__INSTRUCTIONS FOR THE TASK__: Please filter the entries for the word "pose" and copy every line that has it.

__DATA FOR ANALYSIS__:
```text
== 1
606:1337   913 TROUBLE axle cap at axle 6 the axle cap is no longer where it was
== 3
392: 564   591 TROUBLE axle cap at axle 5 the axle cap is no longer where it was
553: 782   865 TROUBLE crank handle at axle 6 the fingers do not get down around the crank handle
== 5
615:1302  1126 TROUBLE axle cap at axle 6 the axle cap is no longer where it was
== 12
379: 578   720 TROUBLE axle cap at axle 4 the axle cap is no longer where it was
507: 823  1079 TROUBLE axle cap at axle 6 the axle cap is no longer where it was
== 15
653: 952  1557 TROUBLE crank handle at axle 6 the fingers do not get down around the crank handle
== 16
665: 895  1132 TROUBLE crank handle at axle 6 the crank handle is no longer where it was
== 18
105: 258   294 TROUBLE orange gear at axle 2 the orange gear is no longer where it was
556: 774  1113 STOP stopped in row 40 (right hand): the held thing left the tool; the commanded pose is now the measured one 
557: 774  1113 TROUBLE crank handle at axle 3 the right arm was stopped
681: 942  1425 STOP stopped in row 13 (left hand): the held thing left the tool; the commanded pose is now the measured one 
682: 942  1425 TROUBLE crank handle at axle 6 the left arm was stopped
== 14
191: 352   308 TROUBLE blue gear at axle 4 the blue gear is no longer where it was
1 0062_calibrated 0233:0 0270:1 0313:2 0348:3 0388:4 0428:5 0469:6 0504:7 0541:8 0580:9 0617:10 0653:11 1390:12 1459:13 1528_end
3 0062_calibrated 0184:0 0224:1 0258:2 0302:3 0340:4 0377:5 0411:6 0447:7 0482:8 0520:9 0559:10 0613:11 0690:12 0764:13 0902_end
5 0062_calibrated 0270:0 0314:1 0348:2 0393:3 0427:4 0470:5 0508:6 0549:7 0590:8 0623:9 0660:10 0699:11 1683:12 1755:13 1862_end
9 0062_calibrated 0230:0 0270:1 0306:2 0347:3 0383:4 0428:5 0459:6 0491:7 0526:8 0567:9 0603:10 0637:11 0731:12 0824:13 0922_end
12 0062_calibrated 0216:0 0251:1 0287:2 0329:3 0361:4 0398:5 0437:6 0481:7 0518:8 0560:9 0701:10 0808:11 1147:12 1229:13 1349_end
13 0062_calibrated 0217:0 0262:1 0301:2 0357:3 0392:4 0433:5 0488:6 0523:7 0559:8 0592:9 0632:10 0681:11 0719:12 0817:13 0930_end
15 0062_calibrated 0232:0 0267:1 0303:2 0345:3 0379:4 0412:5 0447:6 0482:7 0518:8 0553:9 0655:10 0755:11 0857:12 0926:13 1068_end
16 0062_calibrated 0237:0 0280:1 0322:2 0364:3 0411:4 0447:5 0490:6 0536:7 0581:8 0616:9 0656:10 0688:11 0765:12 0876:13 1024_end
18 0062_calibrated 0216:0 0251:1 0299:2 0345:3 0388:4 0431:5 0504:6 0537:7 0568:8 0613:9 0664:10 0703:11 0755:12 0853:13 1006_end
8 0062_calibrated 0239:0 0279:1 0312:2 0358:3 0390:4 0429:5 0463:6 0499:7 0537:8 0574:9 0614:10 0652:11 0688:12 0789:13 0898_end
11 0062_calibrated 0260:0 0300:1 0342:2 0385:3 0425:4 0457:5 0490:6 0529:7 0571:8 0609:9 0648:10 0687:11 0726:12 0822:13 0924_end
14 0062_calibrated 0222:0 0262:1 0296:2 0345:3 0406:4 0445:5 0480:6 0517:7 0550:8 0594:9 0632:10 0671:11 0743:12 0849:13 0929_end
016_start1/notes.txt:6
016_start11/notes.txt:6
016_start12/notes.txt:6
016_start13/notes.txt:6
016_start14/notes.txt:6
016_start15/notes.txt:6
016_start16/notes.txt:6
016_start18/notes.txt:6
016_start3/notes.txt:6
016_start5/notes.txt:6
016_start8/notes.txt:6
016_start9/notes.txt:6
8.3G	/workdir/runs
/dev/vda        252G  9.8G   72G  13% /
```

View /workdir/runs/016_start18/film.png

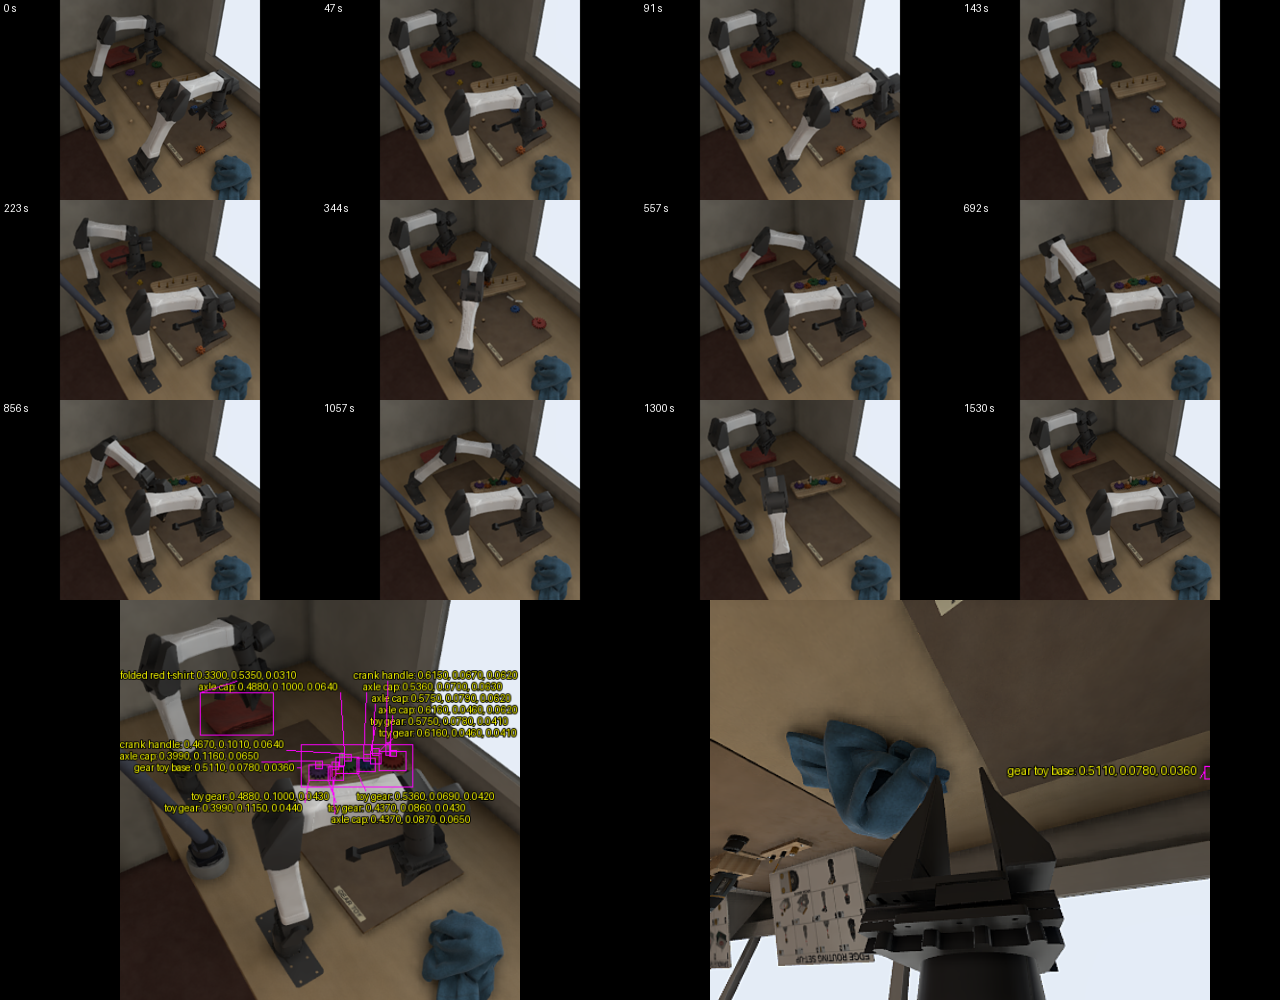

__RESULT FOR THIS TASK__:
556: 774  1113 STOP stopped in row 40 (right hand): the held thing left the tool; the commanded pose is now the measured one 
681: 942  1425 STOP stopped in row 13 (left hand): the held thing left the tool; the commanded pose is now the measured one 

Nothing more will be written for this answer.